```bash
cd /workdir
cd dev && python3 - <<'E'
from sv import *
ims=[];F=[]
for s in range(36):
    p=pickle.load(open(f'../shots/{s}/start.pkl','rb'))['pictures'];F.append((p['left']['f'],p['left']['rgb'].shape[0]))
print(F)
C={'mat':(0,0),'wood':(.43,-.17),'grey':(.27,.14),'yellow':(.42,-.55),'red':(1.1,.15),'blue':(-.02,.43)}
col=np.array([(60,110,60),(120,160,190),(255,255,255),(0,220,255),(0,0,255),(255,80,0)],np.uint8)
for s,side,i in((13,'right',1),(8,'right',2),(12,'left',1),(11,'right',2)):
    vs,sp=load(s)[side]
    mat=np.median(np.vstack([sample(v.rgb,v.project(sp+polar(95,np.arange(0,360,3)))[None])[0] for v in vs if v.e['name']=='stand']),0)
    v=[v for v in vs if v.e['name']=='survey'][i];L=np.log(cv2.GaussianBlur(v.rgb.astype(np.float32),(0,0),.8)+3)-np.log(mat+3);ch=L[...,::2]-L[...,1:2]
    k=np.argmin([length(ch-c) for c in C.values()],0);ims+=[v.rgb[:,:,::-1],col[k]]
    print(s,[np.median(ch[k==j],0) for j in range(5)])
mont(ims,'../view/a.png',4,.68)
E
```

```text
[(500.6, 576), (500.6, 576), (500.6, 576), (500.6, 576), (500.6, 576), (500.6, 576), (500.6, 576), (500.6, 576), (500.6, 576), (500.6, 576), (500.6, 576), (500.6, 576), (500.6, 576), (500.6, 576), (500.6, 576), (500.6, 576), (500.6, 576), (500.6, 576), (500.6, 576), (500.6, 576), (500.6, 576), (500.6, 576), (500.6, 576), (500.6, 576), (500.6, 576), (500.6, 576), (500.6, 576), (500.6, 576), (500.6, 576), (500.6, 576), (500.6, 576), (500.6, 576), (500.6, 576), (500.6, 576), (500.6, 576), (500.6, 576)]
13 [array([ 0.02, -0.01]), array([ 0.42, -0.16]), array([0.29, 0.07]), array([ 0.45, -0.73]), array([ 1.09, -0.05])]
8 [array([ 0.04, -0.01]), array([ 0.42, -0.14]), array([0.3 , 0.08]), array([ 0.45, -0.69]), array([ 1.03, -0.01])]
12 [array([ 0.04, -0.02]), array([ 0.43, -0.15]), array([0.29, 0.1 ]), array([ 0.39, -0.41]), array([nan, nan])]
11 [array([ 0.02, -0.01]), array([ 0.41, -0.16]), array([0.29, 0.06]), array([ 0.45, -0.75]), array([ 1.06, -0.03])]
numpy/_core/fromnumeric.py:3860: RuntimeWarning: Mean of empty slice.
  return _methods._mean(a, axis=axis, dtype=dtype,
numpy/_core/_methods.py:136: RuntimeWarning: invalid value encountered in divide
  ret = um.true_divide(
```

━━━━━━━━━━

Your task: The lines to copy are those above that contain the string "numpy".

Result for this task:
numpy/_core/fromnumeric.py:3860: RuntimeWarning: Mean of empty slice.
numpy/_core/_methods.py:136: RuntimeWarning: invalid value encountered in divide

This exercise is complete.